Jonas found, when he reached home, that it was about dinner-time.  The farmer said that the storm was coming on sooner than he had expected, and he believed that they should have to leave the rafters where they were.  But Jonas said that he thought he could get them without any difficulty, if the farmer would let him take the oxen and sled.

The farmer, finding that Jonas was very willing to go, notwithstanding the storm, said that he should be very glad to have him try.  And Josey, he said, might accompany him or not, just as he pleased.

“I wouldn’t go, Jonas,” said Josey, “if I were you.  It is going to be a great storm.”

He, however, walked along with Jonas to the barn, to see him yoke the oxen.  The yard was covered with a thin coating of light snow, which made the appearance of it very different from what it had been when they had left it.  The cows and oxen stood out still exposed, their backs whitened a little with the fine flakes which had fallen upon them.  Jonas went to the shed, and brought out the yoke.

“Jonas,” said Josey, “I wouldn’t go.”

“No, I think it very likely that you wouldn’t.  You are not a very efficient boy.”
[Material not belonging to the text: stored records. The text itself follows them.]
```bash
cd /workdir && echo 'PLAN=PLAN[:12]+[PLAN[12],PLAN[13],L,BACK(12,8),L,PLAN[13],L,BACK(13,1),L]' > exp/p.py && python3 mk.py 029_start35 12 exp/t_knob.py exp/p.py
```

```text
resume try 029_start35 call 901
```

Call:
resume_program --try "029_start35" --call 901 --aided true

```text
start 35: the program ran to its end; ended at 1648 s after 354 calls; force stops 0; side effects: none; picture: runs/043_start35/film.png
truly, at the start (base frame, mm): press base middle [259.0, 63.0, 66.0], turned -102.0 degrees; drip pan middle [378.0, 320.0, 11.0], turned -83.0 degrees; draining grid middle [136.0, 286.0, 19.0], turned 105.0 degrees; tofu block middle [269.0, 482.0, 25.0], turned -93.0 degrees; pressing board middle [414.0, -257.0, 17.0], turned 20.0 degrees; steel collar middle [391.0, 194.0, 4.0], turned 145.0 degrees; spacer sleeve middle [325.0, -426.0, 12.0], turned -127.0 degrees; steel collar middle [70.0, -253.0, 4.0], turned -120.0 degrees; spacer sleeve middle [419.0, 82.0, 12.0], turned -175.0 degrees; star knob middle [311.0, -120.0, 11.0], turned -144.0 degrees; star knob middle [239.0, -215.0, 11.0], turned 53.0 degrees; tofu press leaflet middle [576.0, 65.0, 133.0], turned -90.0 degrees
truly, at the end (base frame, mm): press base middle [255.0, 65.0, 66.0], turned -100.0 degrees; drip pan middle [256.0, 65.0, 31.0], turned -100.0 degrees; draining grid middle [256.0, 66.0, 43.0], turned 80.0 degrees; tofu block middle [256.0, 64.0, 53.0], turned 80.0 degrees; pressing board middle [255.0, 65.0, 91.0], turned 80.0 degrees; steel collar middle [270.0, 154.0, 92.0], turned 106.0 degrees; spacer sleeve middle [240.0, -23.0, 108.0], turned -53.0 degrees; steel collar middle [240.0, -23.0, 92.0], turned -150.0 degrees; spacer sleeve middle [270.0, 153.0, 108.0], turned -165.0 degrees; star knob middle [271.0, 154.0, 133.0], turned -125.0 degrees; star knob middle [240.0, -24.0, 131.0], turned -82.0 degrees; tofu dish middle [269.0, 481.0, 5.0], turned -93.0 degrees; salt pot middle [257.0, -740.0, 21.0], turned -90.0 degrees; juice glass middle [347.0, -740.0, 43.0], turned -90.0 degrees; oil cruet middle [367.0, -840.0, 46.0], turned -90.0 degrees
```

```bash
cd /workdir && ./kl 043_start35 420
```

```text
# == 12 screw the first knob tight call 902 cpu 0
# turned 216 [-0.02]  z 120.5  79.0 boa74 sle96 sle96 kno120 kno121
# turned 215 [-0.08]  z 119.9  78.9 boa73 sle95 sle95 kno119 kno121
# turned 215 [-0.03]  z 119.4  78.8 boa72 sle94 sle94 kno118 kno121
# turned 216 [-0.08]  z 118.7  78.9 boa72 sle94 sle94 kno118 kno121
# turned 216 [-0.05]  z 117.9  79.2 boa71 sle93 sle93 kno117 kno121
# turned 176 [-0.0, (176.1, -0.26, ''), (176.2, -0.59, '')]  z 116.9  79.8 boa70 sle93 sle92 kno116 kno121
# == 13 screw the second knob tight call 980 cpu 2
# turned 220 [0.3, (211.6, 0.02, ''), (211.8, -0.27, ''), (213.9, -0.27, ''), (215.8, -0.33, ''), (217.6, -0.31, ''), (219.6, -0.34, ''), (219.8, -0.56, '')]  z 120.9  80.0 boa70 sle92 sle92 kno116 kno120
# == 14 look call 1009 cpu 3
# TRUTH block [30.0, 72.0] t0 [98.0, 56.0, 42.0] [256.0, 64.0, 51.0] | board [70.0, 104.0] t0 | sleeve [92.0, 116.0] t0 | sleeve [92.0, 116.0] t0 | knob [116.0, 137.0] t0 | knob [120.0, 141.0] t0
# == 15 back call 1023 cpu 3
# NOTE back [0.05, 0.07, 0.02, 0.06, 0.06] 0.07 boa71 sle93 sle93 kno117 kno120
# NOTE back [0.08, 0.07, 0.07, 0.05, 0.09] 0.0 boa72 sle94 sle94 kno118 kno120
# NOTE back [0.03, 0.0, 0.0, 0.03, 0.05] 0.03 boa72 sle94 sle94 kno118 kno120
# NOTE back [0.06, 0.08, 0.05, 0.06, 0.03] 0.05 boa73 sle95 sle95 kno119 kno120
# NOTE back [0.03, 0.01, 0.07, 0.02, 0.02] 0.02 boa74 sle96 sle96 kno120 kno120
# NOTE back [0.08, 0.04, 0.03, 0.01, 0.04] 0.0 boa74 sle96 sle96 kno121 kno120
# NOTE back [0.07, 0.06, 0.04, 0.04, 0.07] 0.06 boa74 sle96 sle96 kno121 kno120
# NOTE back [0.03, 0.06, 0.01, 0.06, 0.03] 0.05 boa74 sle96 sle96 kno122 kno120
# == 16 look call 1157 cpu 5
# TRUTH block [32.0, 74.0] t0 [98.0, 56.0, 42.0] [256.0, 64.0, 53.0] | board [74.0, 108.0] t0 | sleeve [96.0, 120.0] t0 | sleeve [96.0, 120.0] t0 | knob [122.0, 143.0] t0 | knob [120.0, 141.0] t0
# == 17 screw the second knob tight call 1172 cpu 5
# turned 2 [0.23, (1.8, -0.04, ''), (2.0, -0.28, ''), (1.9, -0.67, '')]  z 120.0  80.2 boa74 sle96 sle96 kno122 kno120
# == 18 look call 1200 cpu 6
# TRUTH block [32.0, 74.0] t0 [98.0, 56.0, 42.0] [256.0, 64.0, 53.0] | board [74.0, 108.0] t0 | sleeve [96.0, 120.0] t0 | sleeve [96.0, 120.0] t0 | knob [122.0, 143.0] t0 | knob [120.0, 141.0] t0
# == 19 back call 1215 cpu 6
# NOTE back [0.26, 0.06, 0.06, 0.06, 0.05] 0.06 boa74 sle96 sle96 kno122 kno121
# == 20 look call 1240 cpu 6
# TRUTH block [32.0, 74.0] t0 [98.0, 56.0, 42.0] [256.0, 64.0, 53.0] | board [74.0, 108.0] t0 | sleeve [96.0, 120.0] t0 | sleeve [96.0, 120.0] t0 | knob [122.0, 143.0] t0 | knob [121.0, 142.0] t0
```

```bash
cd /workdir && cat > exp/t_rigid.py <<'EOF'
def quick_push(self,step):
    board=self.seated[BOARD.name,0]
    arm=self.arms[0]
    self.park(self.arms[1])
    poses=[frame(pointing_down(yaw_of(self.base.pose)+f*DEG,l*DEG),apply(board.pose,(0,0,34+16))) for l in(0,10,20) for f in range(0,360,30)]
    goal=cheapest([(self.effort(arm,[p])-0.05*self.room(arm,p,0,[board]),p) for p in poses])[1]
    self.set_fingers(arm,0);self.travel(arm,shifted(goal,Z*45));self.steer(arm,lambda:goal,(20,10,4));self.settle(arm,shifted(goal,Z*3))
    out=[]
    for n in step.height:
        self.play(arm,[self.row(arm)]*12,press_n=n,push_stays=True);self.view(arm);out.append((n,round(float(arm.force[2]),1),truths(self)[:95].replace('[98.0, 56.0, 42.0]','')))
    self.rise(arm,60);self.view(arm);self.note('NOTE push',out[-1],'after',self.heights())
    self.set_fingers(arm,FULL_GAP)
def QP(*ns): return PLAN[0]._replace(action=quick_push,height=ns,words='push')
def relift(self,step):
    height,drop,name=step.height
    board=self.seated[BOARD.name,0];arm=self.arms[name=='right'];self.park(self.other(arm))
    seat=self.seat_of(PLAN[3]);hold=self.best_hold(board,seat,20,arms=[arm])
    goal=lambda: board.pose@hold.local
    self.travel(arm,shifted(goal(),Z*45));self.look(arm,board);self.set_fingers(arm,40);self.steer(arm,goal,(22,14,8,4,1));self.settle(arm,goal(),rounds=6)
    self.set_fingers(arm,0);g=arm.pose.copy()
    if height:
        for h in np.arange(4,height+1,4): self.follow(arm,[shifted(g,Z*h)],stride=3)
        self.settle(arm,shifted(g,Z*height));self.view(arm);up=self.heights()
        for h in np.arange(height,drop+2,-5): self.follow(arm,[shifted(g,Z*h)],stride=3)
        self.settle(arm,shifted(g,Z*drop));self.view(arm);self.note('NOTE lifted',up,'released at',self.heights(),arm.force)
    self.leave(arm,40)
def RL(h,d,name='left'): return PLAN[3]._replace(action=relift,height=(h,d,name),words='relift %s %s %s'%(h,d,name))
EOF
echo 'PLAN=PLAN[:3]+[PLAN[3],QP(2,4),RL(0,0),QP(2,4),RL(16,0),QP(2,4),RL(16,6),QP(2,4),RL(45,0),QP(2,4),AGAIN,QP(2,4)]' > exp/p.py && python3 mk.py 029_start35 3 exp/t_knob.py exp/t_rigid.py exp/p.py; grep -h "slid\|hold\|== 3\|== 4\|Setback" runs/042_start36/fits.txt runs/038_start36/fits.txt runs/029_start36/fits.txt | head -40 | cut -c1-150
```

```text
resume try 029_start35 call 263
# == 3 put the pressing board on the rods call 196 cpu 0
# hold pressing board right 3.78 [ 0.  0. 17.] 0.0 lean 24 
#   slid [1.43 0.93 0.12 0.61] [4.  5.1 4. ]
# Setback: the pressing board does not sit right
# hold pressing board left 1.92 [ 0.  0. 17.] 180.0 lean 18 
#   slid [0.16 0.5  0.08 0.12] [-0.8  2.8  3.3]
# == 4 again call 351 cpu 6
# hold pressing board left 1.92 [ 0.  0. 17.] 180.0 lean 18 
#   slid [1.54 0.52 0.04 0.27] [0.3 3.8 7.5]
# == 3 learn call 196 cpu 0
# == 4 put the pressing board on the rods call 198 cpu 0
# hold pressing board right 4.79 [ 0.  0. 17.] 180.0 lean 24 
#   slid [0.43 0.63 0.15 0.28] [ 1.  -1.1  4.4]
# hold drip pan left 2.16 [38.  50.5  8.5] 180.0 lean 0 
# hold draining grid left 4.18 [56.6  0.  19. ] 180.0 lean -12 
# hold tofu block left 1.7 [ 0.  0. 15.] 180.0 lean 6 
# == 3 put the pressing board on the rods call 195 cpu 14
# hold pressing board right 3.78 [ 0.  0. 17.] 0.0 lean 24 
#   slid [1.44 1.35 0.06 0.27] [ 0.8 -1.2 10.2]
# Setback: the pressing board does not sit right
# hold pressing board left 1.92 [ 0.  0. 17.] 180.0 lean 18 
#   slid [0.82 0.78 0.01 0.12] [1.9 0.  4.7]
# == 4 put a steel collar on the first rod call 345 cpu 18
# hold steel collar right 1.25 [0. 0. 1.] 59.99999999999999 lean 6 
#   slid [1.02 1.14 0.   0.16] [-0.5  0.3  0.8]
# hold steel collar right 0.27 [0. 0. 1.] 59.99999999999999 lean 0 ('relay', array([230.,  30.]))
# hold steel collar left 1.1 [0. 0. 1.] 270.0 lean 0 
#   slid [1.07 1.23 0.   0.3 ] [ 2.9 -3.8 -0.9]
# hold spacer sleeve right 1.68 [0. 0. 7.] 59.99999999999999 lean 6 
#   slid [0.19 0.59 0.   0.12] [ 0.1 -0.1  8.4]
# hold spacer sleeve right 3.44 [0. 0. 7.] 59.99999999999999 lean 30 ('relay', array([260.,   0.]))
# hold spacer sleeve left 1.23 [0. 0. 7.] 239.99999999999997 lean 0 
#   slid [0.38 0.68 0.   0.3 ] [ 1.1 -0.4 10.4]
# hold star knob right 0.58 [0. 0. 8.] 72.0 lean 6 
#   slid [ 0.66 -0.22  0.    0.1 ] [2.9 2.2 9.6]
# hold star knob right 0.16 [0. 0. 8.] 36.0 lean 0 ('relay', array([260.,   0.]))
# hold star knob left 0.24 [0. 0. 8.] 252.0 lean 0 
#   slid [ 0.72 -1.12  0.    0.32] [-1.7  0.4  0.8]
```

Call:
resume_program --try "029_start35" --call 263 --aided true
“What is an efficient boy?” asked Josey.

“One that has energy and resolution enough to go on and accomplish his object, even if there are difficulties in the way.”

“Is that what you mean by being efficient?” said Josey.

“Yes;—­a boy that hasn’t some efficiency, isn’t good for much.”

As he said this, Jonas had got one of the oxen yoked.  He then went to bring up the other.

When the other ox was up in his place, Jonas raised the end of the yoke, and put it over his neck.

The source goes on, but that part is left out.